Sé de sobra que no está bien visto hablar mal de quienes han
muerto., También sé que a los hombres públicos, mejor dicho, a su imagen, la
muerte suele sentarles muy bien.
Hoy he amanecido envuelto en los cantos de alabanza a la figura
de este hombre, Manuel Fraga, incapaz de concebir su vida al margen del poder y
supongo que muchas de las cosas que de él se han dicho son ciertas y dignas de
elogio, pero a mí me resulta imposible no recordarle sentado a la mesa de
consejos de ministros, m los de Franco, en los que se firmaban penas de muerte.
Tampoco puedo olvidarme de su autoritarismo ni de su coqueteo con el mayor acto
de crueldad y soberbia que puede tener un hombre y que no es otro que el de
quitar la vida a un semejante, aunque se
haga en nombre del bien común o de la justicia.

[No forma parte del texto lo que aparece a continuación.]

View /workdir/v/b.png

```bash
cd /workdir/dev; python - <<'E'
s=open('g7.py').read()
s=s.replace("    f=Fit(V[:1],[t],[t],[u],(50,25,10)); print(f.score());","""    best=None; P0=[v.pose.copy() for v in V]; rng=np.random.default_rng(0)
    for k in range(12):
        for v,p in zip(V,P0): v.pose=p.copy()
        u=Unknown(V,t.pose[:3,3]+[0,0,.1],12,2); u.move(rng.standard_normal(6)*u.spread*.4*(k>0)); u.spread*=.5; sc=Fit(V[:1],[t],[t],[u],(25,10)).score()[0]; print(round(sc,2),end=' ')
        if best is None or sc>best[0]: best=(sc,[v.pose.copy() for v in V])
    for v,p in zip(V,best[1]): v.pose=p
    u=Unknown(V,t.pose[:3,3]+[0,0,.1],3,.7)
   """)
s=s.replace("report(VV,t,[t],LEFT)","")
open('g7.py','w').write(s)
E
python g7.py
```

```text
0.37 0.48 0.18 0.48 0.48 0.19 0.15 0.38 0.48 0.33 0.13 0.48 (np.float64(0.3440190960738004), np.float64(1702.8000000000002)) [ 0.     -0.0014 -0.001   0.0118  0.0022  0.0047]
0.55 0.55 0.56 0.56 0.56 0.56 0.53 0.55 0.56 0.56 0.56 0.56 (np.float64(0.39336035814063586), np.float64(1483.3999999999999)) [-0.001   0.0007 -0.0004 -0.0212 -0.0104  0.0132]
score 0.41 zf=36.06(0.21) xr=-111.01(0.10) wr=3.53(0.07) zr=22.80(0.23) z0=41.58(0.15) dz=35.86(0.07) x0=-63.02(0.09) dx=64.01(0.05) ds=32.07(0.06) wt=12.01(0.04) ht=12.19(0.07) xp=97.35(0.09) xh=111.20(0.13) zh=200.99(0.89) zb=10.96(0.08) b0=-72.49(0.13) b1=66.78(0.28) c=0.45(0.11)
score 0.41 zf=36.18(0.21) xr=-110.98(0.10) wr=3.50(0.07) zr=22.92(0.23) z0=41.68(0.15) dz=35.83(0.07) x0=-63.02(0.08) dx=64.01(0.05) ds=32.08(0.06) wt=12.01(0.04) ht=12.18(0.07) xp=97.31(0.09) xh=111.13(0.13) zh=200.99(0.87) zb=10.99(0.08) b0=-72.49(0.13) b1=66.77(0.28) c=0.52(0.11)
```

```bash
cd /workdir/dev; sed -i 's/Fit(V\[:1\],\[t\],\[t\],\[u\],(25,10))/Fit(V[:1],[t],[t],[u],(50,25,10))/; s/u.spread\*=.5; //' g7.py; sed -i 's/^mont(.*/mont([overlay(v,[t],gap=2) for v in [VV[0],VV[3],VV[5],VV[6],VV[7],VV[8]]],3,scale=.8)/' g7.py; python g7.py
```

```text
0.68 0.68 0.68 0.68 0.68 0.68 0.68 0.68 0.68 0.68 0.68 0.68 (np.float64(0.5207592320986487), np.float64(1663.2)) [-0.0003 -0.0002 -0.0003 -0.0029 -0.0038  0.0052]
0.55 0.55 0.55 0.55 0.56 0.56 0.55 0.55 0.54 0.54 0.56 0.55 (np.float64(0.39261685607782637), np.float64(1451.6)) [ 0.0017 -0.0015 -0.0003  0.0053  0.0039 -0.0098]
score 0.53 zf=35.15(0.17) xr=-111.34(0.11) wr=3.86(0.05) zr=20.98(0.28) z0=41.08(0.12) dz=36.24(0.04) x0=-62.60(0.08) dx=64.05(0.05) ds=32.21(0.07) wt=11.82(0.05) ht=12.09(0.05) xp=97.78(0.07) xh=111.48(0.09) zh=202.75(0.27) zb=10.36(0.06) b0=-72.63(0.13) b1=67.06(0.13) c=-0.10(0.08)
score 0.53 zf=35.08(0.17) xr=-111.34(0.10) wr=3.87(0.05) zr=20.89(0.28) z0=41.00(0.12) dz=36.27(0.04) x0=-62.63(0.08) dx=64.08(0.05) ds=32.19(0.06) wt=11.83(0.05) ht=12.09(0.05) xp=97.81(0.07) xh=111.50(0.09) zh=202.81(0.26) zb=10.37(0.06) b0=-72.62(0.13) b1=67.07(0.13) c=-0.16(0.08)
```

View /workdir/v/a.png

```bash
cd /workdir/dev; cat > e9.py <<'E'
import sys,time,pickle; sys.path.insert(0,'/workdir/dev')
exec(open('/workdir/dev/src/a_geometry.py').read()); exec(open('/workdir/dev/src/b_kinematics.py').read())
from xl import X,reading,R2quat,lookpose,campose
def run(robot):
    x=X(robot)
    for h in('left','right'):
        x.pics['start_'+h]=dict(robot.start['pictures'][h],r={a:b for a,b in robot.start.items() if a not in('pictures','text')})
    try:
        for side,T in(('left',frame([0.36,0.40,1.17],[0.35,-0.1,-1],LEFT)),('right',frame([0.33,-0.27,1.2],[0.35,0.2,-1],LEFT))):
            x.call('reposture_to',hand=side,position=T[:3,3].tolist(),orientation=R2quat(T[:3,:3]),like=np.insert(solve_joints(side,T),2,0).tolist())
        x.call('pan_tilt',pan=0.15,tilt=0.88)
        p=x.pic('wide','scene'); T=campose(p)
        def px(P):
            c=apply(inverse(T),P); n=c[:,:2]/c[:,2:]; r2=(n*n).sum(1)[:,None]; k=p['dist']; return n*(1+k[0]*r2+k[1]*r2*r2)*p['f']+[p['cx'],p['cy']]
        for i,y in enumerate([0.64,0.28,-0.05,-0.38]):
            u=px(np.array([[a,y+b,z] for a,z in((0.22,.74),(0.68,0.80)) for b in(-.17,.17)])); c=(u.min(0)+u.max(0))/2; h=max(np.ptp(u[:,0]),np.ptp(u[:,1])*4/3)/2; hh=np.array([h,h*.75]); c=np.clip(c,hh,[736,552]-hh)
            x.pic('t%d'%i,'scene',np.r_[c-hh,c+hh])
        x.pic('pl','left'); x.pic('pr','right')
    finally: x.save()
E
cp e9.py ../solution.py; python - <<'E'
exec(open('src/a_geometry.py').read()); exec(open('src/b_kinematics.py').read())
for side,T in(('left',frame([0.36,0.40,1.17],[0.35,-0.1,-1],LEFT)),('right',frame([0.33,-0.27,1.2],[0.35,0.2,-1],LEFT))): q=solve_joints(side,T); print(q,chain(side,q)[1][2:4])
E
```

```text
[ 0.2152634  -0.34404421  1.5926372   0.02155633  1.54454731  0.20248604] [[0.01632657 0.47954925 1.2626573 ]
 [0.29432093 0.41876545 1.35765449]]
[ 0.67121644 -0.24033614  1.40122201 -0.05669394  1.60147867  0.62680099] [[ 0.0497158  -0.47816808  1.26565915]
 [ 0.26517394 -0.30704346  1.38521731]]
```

Siempre que surge este tema evoco la figura de Nicolás
Salmerón, aquel presidente de la República Española que dejó la jefatura del
Estado parea no tener que firmar la pena de muerte decretada contra un grupo de
militares que se habían levantado contra su gobierno.
Creo que la grandeza y la rectitud de conciencia de loas hombres
no es circunstancial o de quita y pon. Los principios son, quizá, lo único que
merece la pena conservar.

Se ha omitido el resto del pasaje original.